Sistema de Alma Extensa es la traducción al español de como se autodenomina el conjunto de identidades...
La profundidad oculta de la Filosofía griega
Nuestra cultura occidental, y más en los últimos 100 años, nos ha transmitido a la gran mayoría de la población una visión compartimentalizada de la realidad. La Ciencia no tiene nada que ver con la Espiritualidad o con el Arte y, de este modo, responder a las "grandes preguntas filosóficas" (¿qué es la vida?) se hace bastante duro y confuso. Aunque, si nos remontamos en el tiempo, siempre encontramos personajes como pueden ser Rudolf Steiner, Johann Wolfgang von Goethe, Leonardo Da Vinci y antiguos "filósofos" griegos, Parménides entre ellos, que trascendían la separación del conocimiento.

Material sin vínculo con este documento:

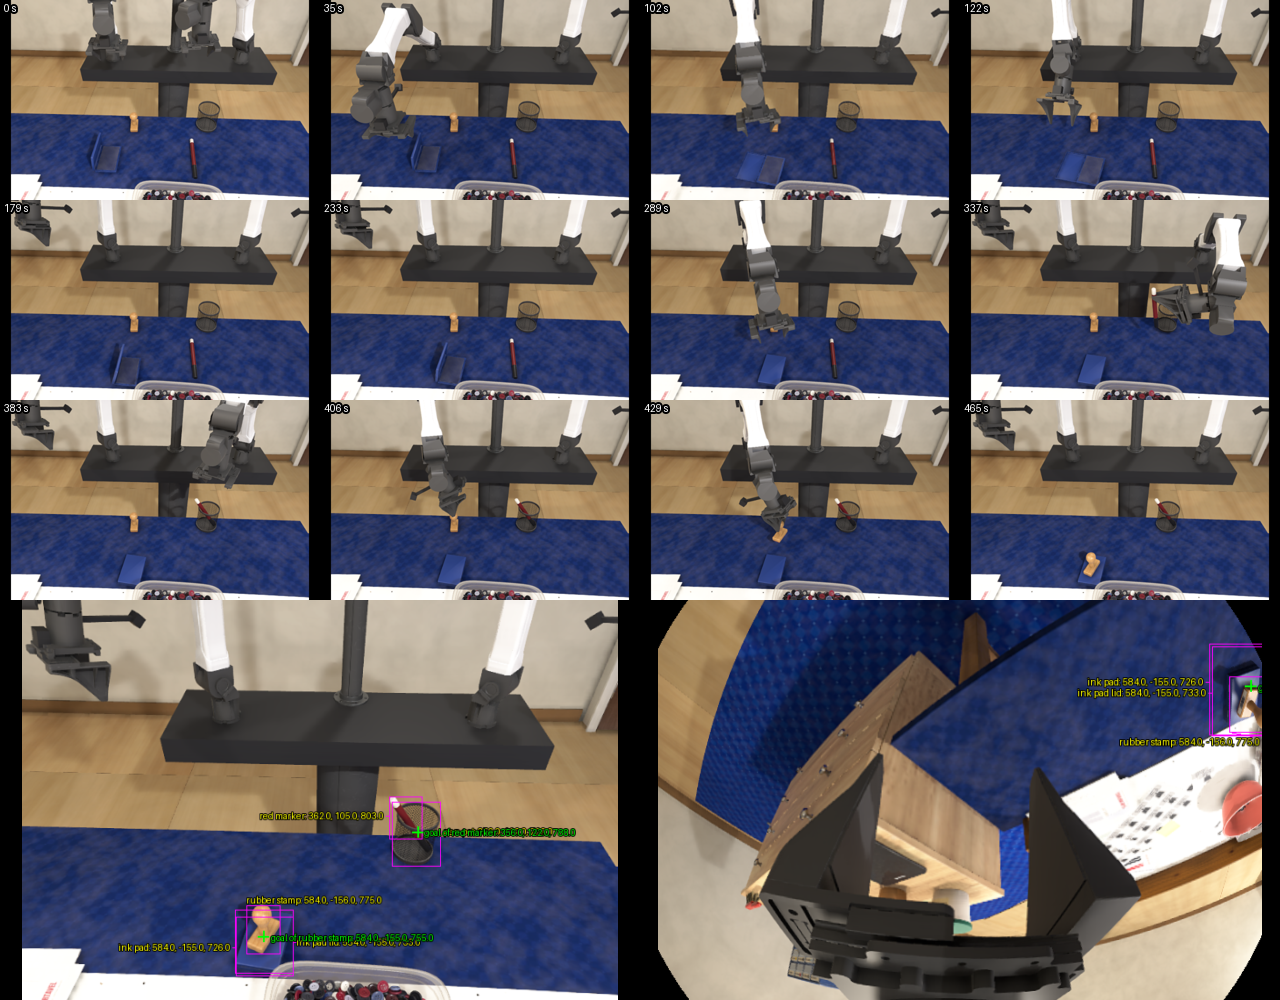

Pero, si bien Parménides fue un iniciado en los misterios de Apolo y un adepto en el dominio de algunos estados especiales de conciencia, no podemos pasar por alto que aquellos antiguos iniciados no eran sólo místicos, ni meros contemplativos, como tampoco eran exclusivamente filósofos, sino que también eran químicos, físicos, astrónomos, biólogos, lógicos, etcétera; en definitiva, individuos que vivían en una época en la que el saber se enfocaba como un asunto integral y no compartimentado en parcelas estancas.
Puede que la clave fundamental para poder integrar tantas disciplinas fuese la capacidad de acceder a esos estados especiales de conciencia, que facilitan el acceso a la imaginación creativa y a la sensación de unidad en todo lo que existe. De hecho, existen indicios sólidos de que el secreto mejor guardado de la historia son Las Religiones Mistéricas, cuyos ritos llevan a esos estados especiales de conciencia, que estarían en la base del surgimiento y desarrollo de las grandes civilizaciones, manteniendo la unidad social y alimentando la creatividad de sus individuos en todas las ramas del saber.
Pero, como parecer ser una constante en la historia, el control por parte de las élites de los ritos mistéricos provocó la aparición de cultos (en la práctica cerrados), como los Misterios Eleusinos o los de Apolo, que fueron respondidos por parte del pueblo con la creación de otros abiertos, como los Misterios Dionisíacos (catalogados como desenfrenados) o el propio Cristianismo original, que les devolviese la experiencia personal de unión amorosa con la creación, lo que permite entender fácilmente "qué es la vida".
Te invitamos a reflexionar sobre el tema con estas dos reseñas del libro "En los oscuros lugares del saber" del filósofo Peter Kingsley, en el que explora esa unión entre el conocimiento y el misticismo, la vía del acceso directo al "Logos".
"No a mí, sino habiendo escuchado al Logos, es sabio decir junto a Él que todo es Uno". Heráclito s. V A.C.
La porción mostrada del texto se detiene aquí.